Leo “El río sin orillas”, de Juan José Saer. Leo, en una de sus páginas: “Para la mayoría de los secuestrados, desde el momento en que iban a buscarlos, empezaba un largo túnel que desembocaba en la muerte. La máquina de aniquilación se obstinó, con prolijidad, en borrarlos, moralmente primero, con un itinerario orquestado de humillaciones; físicamente más tarde, con el suplicio y con la muerte, y por último materialmente, quemando y hasta triturando los cadáveres, dispersándolos en la tierra, en el agua, en el fuego, en el aire, con el fin de hacerlos desaparecer, confundidos con los elementos, entre los pliegues más secretos de lo anónimo. Durante dos o tres años, los militares se felicitaron de haber instaurado, como los romanos de Tácito, la paz, hasta que poco a poco, la inconcebible muchedumbre de sombras que ellos creían haber pulverizado y sacado para siempre del aire de este mundo, se puso, con obstinación, a volver. El río, el océano, devolvían, periódicos, los cadáveres; la tierra vomitaba los huesos, los fragmentos de huesos, calcinados pero irreductibles. La opinión pública empezó a inquietarse; aparte de las familias, de los amigos de los desaparecidos, de los exiliados, de las organizaciones humanitarias y de una minoría lúcida que desde el primer momento fue consciente de lo que ocurría, la opinión indecisa, fluctuante, siempre dispuesta a adoptar la explicación más autogratificante de las cosas, se dejó mecer por la melodía con la que más frecuentemente se la incita a bailar: el nacionalismo”.

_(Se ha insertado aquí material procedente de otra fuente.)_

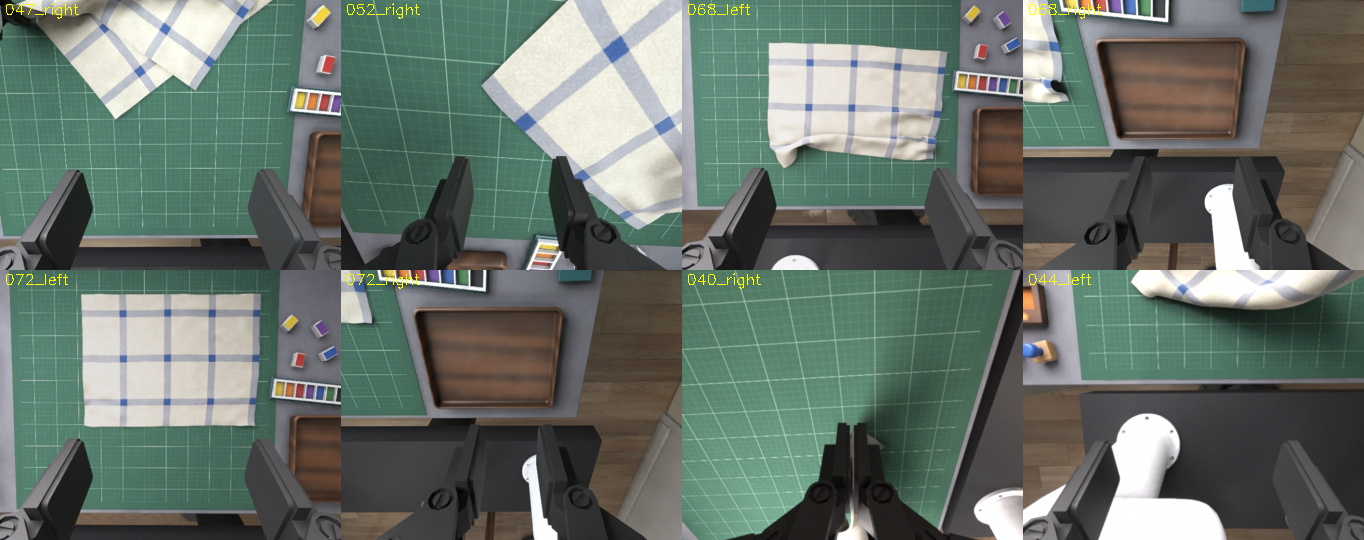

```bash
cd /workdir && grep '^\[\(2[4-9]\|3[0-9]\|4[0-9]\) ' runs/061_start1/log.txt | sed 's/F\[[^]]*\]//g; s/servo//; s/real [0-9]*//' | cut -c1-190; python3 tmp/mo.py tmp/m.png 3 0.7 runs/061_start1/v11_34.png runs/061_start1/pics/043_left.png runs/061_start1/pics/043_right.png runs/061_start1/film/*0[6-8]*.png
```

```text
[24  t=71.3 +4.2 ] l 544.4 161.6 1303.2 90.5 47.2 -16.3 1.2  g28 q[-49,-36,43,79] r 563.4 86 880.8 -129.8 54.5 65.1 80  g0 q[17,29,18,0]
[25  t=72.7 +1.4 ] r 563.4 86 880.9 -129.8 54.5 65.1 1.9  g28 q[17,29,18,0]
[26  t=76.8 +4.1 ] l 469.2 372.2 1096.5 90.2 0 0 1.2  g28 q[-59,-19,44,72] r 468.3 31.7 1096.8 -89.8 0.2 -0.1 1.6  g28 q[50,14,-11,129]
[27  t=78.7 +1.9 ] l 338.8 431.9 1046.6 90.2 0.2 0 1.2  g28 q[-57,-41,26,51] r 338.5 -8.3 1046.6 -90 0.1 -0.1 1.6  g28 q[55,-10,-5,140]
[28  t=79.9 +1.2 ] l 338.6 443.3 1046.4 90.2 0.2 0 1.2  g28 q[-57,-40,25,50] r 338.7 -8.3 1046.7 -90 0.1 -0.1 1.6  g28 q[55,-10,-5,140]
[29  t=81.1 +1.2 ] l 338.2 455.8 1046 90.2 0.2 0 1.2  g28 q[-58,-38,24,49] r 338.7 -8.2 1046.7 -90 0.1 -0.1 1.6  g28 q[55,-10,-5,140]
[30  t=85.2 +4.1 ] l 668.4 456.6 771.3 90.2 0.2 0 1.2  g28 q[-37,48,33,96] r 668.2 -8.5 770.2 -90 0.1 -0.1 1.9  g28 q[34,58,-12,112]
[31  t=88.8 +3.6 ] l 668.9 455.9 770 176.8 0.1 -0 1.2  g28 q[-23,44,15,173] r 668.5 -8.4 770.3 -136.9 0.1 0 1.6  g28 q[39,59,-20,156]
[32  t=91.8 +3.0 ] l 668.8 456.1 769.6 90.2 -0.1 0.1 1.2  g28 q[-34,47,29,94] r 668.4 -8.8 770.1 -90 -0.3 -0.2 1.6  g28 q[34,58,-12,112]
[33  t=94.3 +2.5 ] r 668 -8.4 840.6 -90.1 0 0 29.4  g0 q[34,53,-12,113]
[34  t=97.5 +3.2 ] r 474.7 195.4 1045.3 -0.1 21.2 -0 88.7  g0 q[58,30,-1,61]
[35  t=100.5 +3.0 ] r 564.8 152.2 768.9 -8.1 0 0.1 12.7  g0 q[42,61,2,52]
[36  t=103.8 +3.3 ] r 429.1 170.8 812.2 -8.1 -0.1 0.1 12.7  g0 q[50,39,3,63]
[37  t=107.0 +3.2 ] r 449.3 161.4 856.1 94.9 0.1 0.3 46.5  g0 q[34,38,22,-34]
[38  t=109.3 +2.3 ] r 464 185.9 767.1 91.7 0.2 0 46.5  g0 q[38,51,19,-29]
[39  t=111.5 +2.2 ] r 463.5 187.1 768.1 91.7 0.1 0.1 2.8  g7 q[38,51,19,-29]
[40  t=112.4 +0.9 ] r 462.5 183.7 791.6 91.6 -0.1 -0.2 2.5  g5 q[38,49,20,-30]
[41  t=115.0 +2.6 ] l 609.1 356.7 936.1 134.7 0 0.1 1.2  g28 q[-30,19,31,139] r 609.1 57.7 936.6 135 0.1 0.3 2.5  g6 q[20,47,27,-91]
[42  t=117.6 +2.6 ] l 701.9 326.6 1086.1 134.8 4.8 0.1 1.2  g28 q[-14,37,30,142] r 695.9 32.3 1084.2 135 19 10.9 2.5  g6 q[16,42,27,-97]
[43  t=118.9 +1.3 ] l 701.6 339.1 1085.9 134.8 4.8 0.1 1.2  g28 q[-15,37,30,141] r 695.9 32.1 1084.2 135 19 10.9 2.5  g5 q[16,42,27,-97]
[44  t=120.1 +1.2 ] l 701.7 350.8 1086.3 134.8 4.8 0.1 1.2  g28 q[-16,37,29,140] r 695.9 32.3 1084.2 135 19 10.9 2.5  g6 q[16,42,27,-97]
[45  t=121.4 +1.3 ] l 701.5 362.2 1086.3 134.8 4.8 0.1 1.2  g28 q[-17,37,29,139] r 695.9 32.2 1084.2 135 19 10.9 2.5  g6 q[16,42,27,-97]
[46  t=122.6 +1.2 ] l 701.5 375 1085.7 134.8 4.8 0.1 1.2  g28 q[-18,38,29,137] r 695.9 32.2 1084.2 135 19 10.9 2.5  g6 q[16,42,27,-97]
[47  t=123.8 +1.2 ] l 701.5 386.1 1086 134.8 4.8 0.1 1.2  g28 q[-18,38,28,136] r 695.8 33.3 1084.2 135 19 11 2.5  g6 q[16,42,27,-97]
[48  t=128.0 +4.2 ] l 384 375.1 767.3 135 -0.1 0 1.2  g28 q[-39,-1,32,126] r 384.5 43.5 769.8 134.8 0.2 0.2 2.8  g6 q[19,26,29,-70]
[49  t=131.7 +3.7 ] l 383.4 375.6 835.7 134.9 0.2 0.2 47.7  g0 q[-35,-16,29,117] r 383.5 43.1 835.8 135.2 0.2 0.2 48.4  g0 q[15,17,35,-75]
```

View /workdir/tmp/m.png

Leo y una vez más comprendo, comprendo entonces, que nada ha sido en vano. Están, estoy, estamos. Porque siempre ha habido un lugar común: la tierra. Porque siempre hay tierra en la vida. De toda naturaleza. Tierra imposible de horadar. Tierra grumosa y bastarda. Lodo que atrapa, que chupa e inmoviliza. Cascotes de tierra seca y estéril. Quizá tierra sabia, huidiza, que se escabulle entre los dedos pese a la gana y el deseo de retenerla. En el más pertinaz de mis recuerdos del paso de la infancia a la adolescencia, hay tierra húmeda. Lombrices que buscábamos entre los escombros de la vieja penintenciaría de Las Heras y Coronel Díaz para pescar mojarras en la Costanera. También tierra estercoliza que mi tío abuelo removía en su huerta de Castelar con el propósito de sembrar alcauciles que nunca jamás pudo cosechar. Tierra sucia y divertida en los túneles que la Italo había abierto en la calle Peña, y los Pomeranz y los Guevara Lynch y el pusilánime de Parodi y yo jugábamos a la guerra, arrastrándonos como topos por esas catacumbas frescas y blandas. Tierra en los experimentos de botánica en el Castelli. Tierra en las canchas de fútbol de los torneos de la escuela Juan Larrea, y en las orejas tierra pastosa al cabo de cada partido. Y un día, temprano en la mañana, años setenta, ya estudiante secundario, en un cementerio acosado por tierra cenicienta, la tierra del demonio que cubrió el féretro donde yacía, repleto de buracos, el cuerpo del Roña Beckerman. En todas esas tierras solía sumergirme, de a ratos, mientras viví exiliado en el Brasil. En el otoño de 1977 un amigo me hizo llegar a Sao Paulo un sobre con un raro cargamento: un cigarrillo Parissiennes, rancio y aplastado tras el largo viaje, y una pizca de tierra de los jardines de Palermo, tierra cercana al monumento a Rómulo y Remo, donde, en tiempos mejores, cada sábado, jugábamos fútbol. Fumé el cigarrillo y luego llevé la tierra a la boca y la mastiqué como un demente. Y tenía el sabor de historia ramplona, a tierra por completo impenetrable, tierra ignorada y pestífera, donde, me decían las cartas, me decían los llamados telefónicos, estaban apelotonando, a hurtadillas, los cuerpos de todos mis amigos.
Creo que todos hemos padecido la tierra en algún momento de nuestra vida. Ausencia, inefable compromiso, atávica necesidad de escarbar para hallar respuestas. Mis mejores y más colosales amigos están bajo tierra, o sumergidos, presumo, las patas apresadas en cemento, en el acaramelado Río de la Plata. En el lodo. Chiche, Lennon, el Oveja, el Negro, Angelito, Jon, Adriana, Rulos, el Turco, el Negro, Penny… Cuerpos, tantos, pero tantos, que han hecho de la vida una continua sucesión de muertes y renacimientos. Personas que, como la tierra, exhalan el perfume y el vigor de lo irreductible, de lo permanente.
Imagen: de la obra Ausencias – Argentina (2006), de Gustavo Germano.